Ces rendez-vous manqués sont le résultat d’un important manque de vision. Les gains économiques potentiels pour l’investissement dans les infrastructures favorisant le transport actif sont grossièrement sous-estimés ; les coûts sont dérisoires en comparaison des bénéfices potentiels. Ces infrastructures réduisent les frais de santé, amenuisent les frais de déplacement pour les foyers, réduisent les problèmes de trafic et de pollution, etc. À Copenhague, l’on a évalué que l’utilisation du vélo réduit l’absentéisme au travail pour cause de maladie : 1 million de moins de journées de maladie grâce à l’utilisation des transports actifs. Pour ce qui est des rues commerciales, les installations cyclables tendent à augmenter les chiffres d’affaires de 15 % en moyenne.

 

Le Québec ne produit ni pétrole ni voiture. Chaque dollar investi autour de l’industrie de la voiture creuse le déficit de la balance commerciale internationale du Québec.
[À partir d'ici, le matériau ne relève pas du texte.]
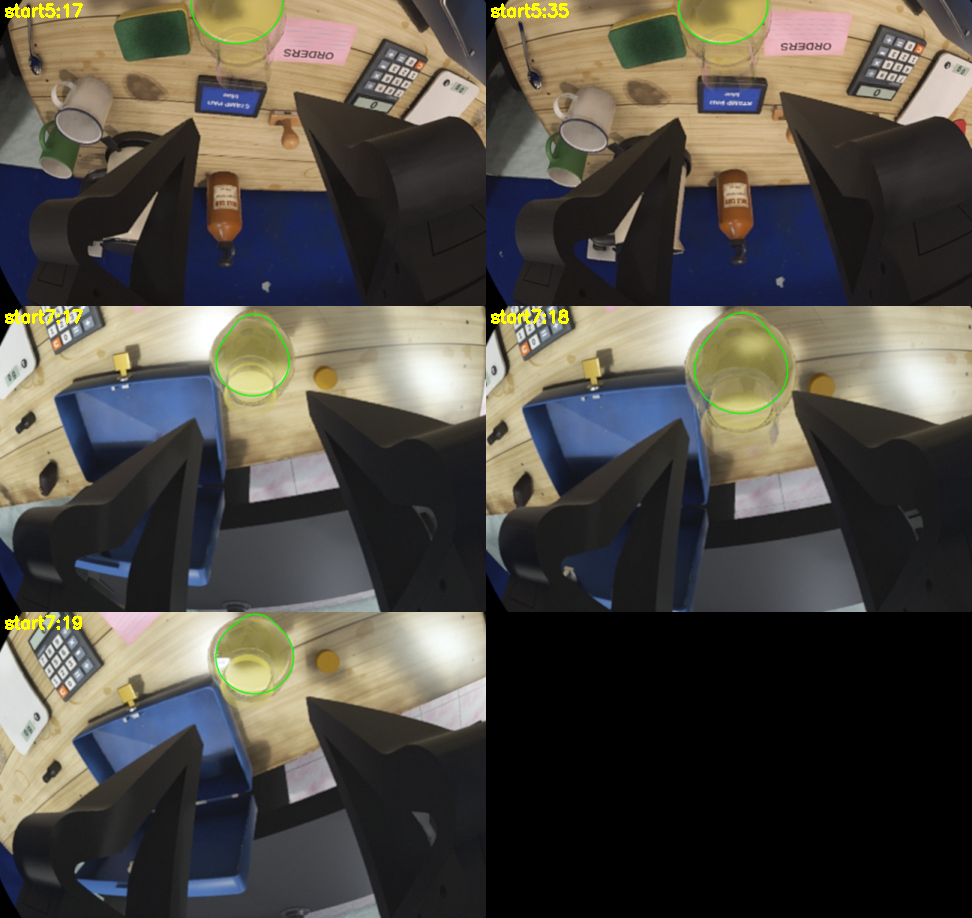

Ainsi, l’argent économisé par les citoyens qui optent pour les transports actifs peut être investi dans des secteurs plus profitables pour l’économie québécoise.

[1] Morency, C., Trépanier, M., Demers, M. (2011) Walking to transit: an unexpected source of physicalactivity, Transport Policy Journal, Transport Policy, In Press, Corrected Proof, publié en ligne le 26 mai 2011

[2]Jean Doré a été maire de Montréal entre 1986 et 1994.

[3]Denis Coderre est maire de Montréal depuis les élections de 2013.